"That's my Mum -the chubby one over there."
Why is it that when people discuss child abuse they are never referring to the psychic damage that can be done to mothers by the casual remarks of their feckless offspring? The Ukranian Fruit Bat (who shows no signs of growing out of her tendency to spend a good many waking hours hanging upside down off stuff) was explaining that she'd have to check out the sleepover arrangements with "the chubby one".
"She's not that chubby," said her friend, also upside down, who I decided I quite liked. "Ahhh. Yeah she is." Said the fruit bat who I thought might be getting close to the not-so-cute cut-off point that might make me sign those adoption papers now, before no one would take her. As they swung off to play aerial "lava tiggy" oblivious to the psychological train wreck they'd left behind, I decided something must be done. What if ginger crunch was not an essential part of the food pyramid ? What if dark chocolate and a glass of red now and again was not in fact, a necessary religious rite? What if there were more to exercise than beating eggs for a chocolate almond cake? But what if ... the time had come to ... gym?! I had taken tentative baby steps towards that slippery slope over the last year as I noticed my jeans shrink in the wash. We had an abominiser or whatever that circular contraption is that women who've married their cosmetic surgeon and then ditched him for their orthodontist use. The fruit bat used it to swing on. Later we dried laundry on it.
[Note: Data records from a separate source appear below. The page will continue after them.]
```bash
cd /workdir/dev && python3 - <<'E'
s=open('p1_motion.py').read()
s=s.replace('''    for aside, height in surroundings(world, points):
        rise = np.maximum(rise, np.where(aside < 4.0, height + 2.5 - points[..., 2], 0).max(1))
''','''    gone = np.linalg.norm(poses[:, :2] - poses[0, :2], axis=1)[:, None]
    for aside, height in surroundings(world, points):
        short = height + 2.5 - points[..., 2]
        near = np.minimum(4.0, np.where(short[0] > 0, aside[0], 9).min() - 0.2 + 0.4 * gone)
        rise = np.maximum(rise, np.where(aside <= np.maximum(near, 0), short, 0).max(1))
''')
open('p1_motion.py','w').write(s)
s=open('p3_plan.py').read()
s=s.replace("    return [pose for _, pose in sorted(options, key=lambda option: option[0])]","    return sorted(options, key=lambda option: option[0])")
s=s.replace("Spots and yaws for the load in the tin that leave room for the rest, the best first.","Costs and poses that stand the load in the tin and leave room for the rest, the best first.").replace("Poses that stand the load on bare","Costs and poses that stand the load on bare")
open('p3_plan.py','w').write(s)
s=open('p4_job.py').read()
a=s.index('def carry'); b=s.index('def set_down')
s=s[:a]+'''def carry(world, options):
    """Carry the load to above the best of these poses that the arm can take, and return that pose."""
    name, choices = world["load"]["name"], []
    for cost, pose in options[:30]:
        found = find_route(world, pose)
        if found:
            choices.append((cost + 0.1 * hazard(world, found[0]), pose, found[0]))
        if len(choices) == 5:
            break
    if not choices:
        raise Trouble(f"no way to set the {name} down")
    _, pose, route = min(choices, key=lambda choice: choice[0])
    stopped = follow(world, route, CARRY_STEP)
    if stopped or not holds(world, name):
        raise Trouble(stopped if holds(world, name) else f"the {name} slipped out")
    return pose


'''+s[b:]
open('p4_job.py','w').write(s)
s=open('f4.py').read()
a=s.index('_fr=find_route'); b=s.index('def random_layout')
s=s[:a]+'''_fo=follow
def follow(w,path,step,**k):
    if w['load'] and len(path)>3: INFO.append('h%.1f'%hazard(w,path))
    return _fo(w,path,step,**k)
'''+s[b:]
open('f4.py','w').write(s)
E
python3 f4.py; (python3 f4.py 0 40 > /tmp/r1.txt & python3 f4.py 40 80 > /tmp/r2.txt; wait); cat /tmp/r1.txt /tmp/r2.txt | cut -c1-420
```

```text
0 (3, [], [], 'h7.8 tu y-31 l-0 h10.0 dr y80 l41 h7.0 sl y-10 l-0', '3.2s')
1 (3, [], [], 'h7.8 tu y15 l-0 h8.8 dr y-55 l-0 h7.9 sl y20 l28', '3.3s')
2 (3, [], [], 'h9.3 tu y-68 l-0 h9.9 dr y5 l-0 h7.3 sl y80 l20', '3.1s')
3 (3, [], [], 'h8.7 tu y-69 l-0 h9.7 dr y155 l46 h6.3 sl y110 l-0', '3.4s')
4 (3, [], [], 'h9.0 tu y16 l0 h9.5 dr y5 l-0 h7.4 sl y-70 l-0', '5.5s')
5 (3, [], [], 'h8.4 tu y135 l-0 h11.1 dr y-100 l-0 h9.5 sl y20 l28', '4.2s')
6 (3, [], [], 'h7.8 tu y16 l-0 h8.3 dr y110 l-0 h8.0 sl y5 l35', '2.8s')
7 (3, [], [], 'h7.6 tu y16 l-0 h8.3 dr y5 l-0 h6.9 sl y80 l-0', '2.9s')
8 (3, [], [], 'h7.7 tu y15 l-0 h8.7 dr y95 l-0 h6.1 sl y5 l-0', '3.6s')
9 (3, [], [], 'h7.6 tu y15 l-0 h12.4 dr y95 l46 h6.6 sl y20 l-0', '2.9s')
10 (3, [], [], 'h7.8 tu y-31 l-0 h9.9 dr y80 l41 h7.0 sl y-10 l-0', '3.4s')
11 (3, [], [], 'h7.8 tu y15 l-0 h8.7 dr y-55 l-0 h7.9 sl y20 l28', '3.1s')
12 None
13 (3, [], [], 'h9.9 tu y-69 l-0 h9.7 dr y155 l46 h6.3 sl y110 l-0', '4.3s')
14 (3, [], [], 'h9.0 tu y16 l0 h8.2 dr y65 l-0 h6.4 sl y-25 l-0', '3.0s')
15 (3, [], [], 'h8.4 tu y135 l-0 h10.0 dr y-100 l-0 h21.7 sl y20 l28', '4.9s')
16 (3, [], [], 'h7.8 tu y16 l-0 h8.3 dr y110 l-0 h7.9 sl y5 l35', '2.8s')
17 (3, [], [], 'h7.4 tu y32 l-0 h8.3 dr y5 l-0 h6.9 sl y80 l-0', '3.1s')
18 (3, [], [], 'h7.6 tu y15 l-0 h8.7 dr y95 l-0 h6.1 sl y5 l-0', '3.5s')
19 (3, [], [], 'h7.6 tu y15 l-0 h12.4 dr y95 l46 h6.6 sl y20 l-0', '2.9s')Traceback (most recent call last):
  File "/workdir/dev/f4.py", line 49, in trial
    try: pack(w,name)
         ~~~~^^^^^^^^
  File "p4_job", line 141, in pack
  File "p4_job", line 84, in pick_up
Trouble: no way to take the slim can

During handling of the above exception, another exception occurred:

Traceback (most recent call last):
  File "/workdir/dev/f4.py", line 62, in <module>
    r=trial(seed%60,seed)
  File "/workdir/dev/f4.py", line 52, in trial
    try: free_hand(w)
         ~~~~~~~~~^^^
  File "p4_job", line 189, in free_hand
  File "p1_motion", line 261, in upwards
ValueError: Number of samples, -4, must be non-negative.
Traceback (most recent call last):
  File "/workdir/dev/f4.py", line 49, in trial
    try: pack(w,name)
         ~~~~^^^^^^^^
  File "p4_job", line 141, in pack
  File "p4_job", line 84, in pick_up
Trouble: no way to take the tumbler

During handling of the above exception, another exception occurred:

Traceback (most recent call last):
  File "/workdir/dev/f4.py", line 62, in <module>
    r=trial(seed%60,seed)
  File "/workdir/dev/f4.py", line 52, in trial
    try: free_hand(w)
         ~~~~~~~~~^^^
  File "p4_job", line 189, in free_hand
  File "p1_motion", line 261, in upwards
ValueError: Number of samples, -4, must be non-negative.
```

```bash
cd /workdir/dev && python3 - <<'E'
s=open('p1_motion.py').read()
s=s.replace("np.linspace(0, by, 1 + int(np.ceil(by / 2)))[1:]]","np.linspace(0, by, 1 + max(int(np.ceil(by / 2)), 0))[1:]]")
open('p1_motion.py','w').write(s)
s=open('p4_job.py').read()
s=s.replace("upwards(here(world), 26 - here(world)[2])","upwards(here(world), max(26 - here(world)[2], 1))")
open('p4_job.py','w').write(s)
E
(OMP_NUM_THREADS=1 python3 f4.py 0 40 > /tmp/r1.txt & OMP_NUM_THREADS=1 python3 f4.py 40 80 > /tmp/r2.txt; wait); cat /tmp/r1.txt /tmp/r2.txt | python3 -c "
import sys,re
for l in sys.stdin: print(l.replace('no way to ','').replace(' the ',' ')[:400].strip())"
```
There was the vintage cycling machine - but the mad Latin said it threatened his manhood and was pointless being, by nature, motionless.
The fruit bat begged him to stop waving to our neighbours while using it because a) it was lame and b) they had only just recovered from his attempts to follow the Brazillian yoga teacher (now married to a good friend) doing "downward dog" on our verandah in his undies last winter. She felt that it was possible to die from embarrassment and she had, according to her telling of it, seen the light in the tunnel that morning and the neighbours had seen far more than was indeed necessary or wholesome.
I had asked a number of people over the last few months, feigning casual research, their secrets for maintaining their svelte outlines. I wanted exotic Japanese teas and interesting yogic postures - preferably ones that could be held while eating chocolate cake. Disappointment reigned. Without exception the advice was to eat less and put a pair of running shoes on. Who knew? For a brief moment I held on to wild hope as a local radio journalist advocated "good food and a determination to continue bonking into your dotage" as sage beauty advice - which I thought was promising. Until she wrecked it by adding that she also did quite a lot of weights. No escape.